O estudo foi publicado na revista PLOS Medicine.

Álcool, exames cerebrais e testes cognitivos

Dos indivíduos cujos prontuários foram analisados ​​no estudo, 48,6% eram do sexo feminino e a média de idade foi de 55 anos.

Os indivíduos relataram sua ingestão de álcool em questionários e os pesquisadores avaliaram a função cognitiva usando uma série de testes de função executiva, incluindo um teste de trilha, inteligência fluida com tarefas de quebra-cabeça e tempo de reação medido com uma tarefa baseada no jogo de cartas Snap.

Os que nunca bebiam representavam 2,7% da amostra total.

A ingestão média de álcool ficou em torno de 17,5 unidades por semana.

Isso equivale a pouco mais de sete latas de cerveja, cerca de 8,5 copos médios de vinho ou pouco menos de 18 copos de gin, rum, vodka, uísque, tequila ou sambuca.

Os pesquisadores avaliaram a presença de ferro no cérebro indiretamente, usando exames de ressonância magnética.As principais áreas de interesse dos pesquisadores foram as regiões doGânglios basaisligados a funções emocionais, cognitivas e relacionadas ao movimento.

Algumas cervejas vão fazer isso

Os pesquisadores descobriram que os indivíduos que bebiam sete ou mais unidades alcoólicas por semana – um nível moderado de consumo – exibiam marcadores de acúmulo aumentado de ferro no cérebro.

“Neste estudo”, disse o Dr.Topiwala, “não encontramos evidências de ferro mais alto em quatro unidades e acima, apenas sete unidades e acima”.Isso seria cerca de três cervejas em uma semana.

“Em um estudo separado que fizemos, no entanto, encontramos associações prejudiciais lineares – como [não havia] evidência de qualquer nível seguro acima de zero [unidades de álcool]”, acrescentou ela.

A análise atual revelou que aqueles com níveis mais altos de ferro no cérebro também eram mais propensos a ter problemas cognitivos.

“É bem sabido que o álcool causa danos ao cérebro.
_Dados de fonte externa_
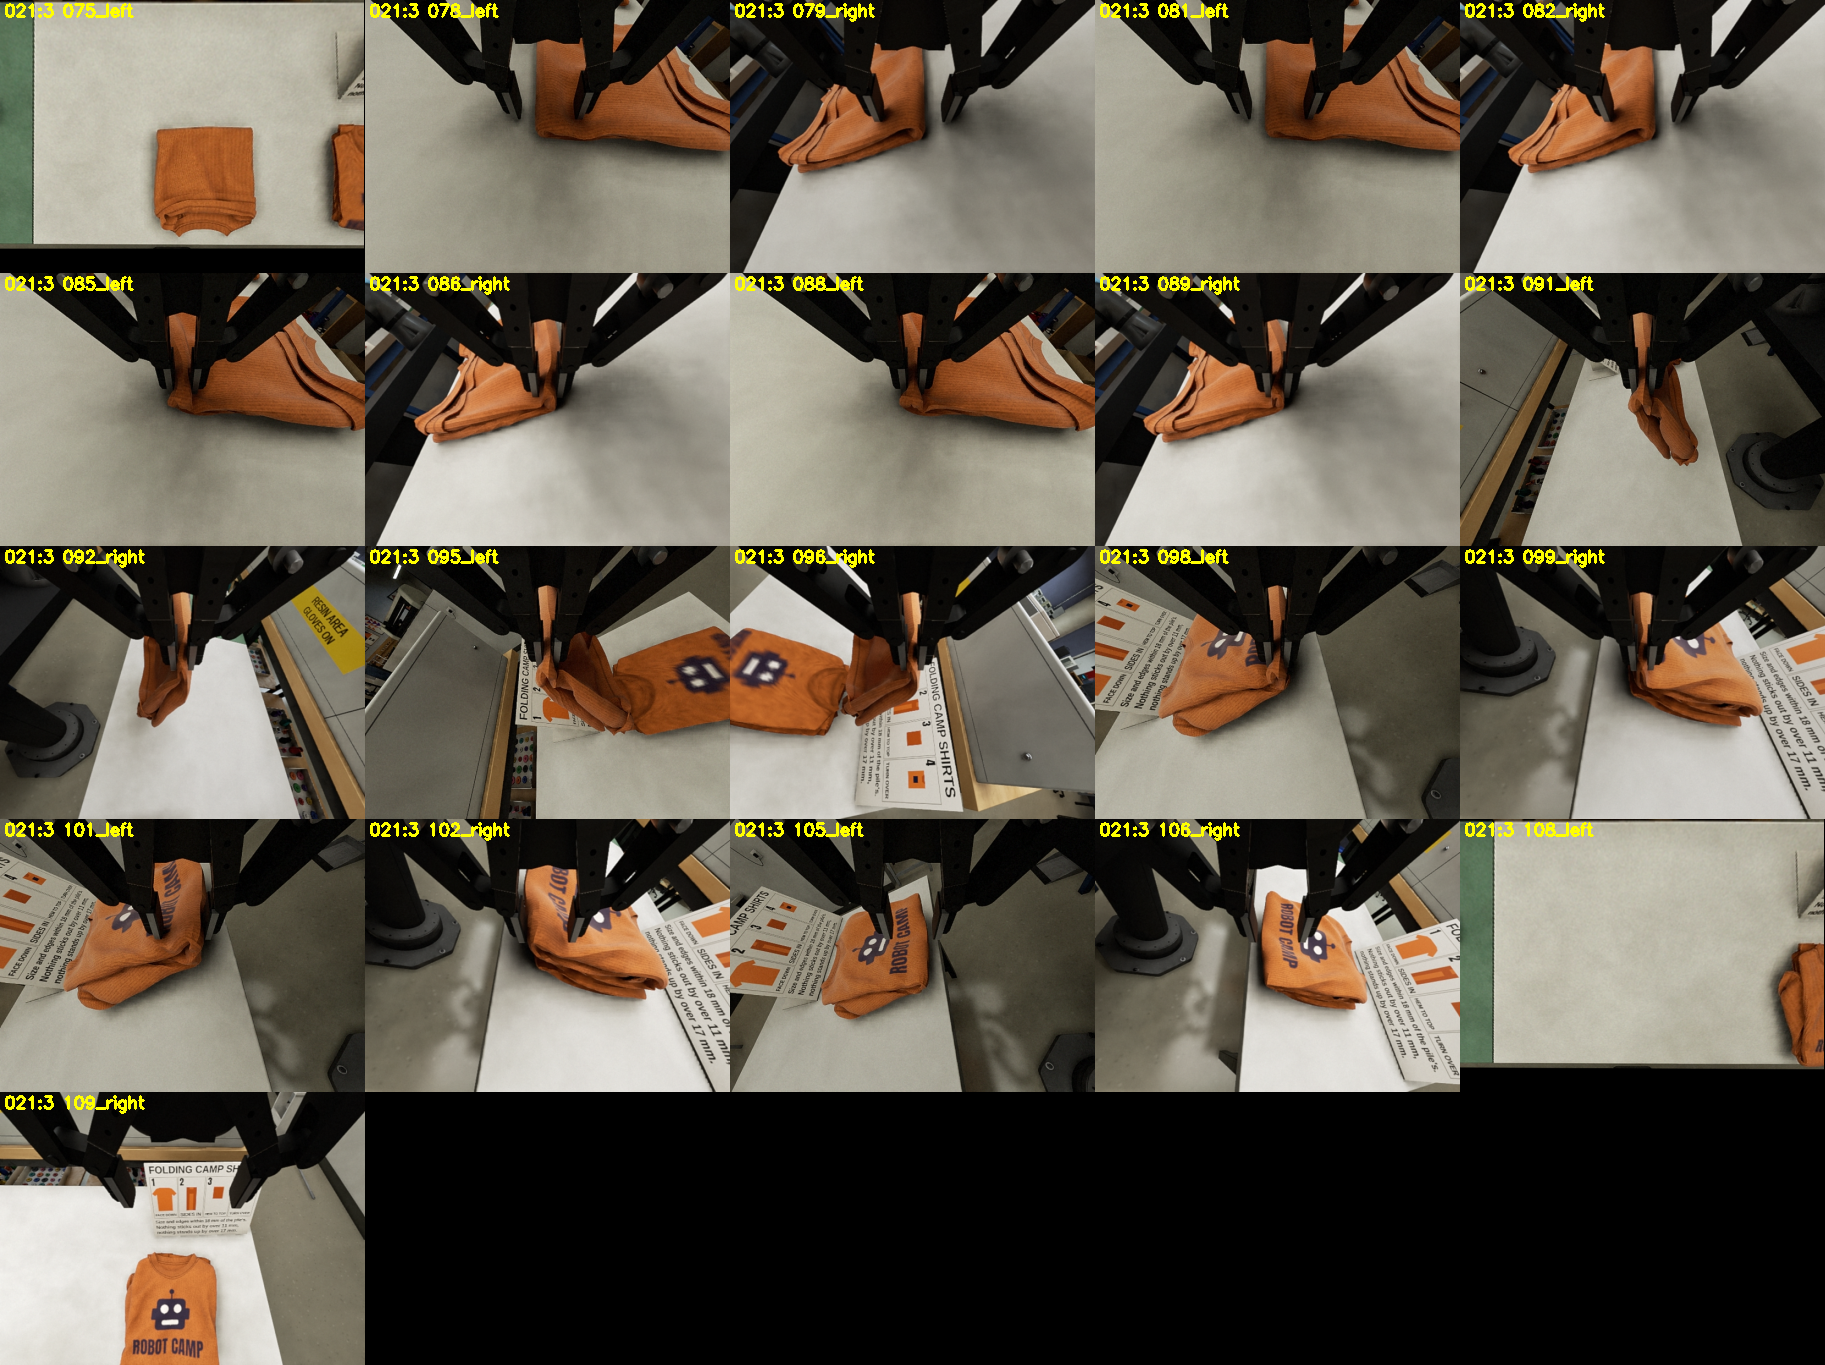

Os efeitos citotóxicos diretos do álcool no cérebro são conhecidos. Os autores trazem outro mecanismo potencial para esse fenômeno através do acúmulo de ferro. Se o acúmulo de ferro está contribuindo diretamente para os efeitos deletérios do álcool no cérebro não é bem conhecido, mas é proposto neste artigo”.
— Dra.Hossein Ardehali, professor de medicina e cardiologia da Feinberg School of Medicine da Northwestern University.

Uma dica, talvez para mais pesquisas

Dr.Hossein Ardehali, que não esteve envolvido no estudo, disse ao MNT que, embora “este seja um estudo observacional, [ele] inclui um grande número de pacientes. Os autores fizeram o melhor que puderam com os dados observacionais que tinham disponíveis.”

Ele destacou, no entanto:

“Existem várias limitações com este estudo, e algumas das conclusões podem ser muito fortes. Por exemplo, é possível que o álcool cause danos cerebrais e áreas danificadas do cérebro acumulem ferro. Pode não ser que o álcool leve ao acúmulo de ferro e isso cause danos cerebrais. A associação causal para este estudo observacional não está bem estabelecida.”

“Eu sou um crente firme”,Dr.Ardehali disse que “o acúmulo de ferro no cérebro é um marcador – e muito provavelmente um condutor – de declínio cognitivo e um fator de risco para distúrbios neurodegenerativos, como Alzheimer e Parkinson. O consumo de álcool, além de seus efeitos diretos no cérebro, também pode levar a danos cerebrais por meio do acúmulo de ferro.”

“É possível que o acúmulo de ferro no cérebro em bebedores seja um fator de declínio cognitivo. Mas também é possível que o acúmulo de ferro seja apenas um marcador de dano cerebral como resultado direto do álcool no cérebro. Portanto, o papel mecanicista completo do ferro no declínio cognitivo em bebedores de álcool permanece uma questão de debate”.